Compared to 2022, Fressnapf’s sales grew by around €475 million ($514.3M) in 2023.
While Germany continues to be its biggest market in terms of turnover, with gross sales reaching €2.1 billion ($2.27B), international business grew by 19% to €1.9 billion ($2.06B).
The company said its online sales also increased more than 20% compared to 2022. France and Belgium saw the “most pronounced” growth in the e-commerce channel, with rates of 59% and 67% respectively.
For Founder and Owner Torsten Toeller, the group’s business model “has proven to be resilient.”

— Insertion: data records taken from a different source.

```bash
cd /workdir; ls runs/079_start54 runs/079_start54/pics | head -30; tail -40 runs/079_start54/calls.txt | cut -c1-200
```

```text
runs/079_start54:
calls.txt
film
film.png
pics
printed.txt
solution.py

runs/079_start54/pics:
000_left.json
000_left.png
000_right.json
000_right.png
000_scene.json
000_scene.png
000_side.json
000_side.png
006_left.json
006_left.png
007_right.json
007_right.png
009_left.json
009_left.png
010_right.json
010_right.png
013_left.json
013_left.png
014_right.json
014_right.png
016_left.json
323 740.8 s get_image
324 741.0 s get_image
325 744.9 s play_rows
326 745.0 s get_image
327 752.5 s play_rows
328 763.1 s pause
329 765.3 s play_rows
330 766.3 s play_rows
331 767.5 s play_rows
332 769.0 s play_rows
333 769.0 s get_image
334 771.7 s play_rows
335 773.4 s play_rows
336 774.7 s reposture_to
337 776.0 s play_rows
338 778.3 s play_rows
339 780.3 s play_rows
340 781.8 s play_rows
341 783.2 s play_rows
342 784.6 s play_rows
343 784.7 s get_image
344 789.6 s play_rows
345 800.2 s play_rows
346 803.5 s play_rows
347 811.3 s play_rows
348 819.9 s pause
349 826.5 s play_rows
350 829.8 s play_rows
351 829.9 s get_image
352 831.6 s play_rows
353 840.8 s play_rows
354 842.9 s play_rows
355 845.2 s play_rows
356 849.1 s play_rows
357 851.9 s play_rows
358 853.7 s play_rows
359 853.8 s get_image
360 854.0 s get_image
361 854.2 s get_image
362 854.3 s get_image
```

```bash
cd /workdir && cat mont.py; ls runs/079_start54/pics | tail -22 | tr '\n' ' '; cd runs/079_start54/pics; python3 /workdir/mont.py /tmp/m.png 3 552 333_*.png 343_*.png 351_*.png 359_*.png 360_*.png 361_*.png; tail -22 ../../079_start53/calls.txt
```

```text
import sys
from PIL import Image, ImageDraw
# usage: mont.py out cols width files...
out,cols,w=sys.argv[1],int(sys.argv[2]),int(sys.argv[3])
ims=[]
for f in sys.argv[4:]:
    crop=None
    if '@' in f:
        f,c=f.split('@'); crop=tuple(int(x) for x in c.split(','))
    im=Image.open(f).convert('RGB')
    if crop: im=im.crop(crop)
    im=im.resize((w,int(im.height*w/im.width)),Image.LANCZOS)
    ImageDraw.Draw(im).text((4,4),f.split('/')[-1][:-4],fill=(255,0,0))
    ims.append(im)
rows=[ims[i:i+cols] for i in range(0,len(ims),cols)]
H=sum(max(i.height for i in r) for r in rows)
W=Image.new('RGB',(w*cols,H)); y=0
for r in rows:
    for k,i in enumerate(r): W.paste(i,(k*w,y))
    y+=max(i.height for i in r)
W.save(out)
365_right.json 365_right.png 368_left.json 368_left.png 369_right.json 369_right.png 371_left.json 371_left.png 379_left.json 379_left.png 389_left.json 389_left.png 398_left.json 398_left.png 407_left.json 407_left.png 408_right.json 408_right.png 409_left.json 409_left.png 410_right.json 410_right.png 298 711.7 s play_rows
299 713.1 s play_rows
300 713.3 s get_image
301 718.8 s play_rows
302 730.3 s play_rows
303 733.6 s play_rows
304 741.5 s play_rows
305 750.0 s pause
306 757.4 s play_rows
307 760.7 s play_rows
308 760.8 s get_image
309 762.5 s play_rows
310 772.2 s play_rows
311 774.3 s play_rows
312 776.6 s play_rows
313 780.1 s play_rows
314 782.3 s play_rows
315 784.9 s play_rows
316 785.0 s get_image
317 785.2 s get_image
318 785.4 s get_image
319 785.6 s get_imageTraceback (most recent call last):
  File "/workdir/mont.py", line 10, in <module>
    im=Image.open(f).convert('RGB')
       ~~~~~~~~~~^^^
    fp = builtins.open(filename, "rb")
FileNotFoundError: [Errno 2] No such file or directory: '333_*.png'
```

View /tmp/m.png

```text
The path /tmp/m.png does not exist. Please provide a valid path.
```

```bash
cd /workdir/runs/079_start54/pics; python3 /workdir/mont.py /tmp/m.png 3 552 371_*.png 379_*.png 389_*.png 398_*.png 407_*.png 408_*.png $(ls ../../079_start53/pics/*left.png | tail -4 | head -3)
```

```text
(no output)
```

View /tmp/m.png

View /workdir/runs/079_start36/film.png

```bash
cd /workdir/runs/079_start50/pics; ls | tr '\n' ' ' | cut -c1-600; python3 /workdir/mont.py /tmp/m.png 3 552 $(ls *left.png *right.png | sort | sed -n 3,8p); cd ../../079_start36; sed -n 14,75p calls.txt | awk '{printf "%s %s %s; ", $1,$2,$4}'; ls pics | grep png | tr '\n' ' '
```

“The positive sales development is based on the consistent implementation of our strategy towards the omnichannel ecosystem,” he notes, adding that this was driven by the expansion and transformation of their stores, including “the wider pan-European footprint through the acquisition of Jumper in the Netherlands and the extension and internationalization of our service offering.”
The pet retailer acquired Dutch pet retailer Jumper Groep last November in a bid to strengthen its presence in the Netherlands.
Plans for the future
To build out its sales channel and strengthen its online customer experience, Fressnapf is building a new 72,000-square-meter logistics center in Germany with an automated shipping hub, from which it plans to service its growing e-commerce business throughout Europe.
The company has also earmarked more than €500 million ($541.4M) toward future investments over the next 3 years. “The investments, which are made from [our] own resources, focus on the areas of expansion, future store, IT, supply chain and human resources,” explains Fressnapf Group CEO Johannes Steegmann.
Along with an increase in turnover, Fressnapf also grew its employee head count. The company currently employs close to 18,000 people across Europe, more than 1,300 of whom work at its headquarters in Germany.
Fressnapf also plans to continue hiring through 2024, expecting to add around 850 new store employees and 800 new jobs in its new logistics center.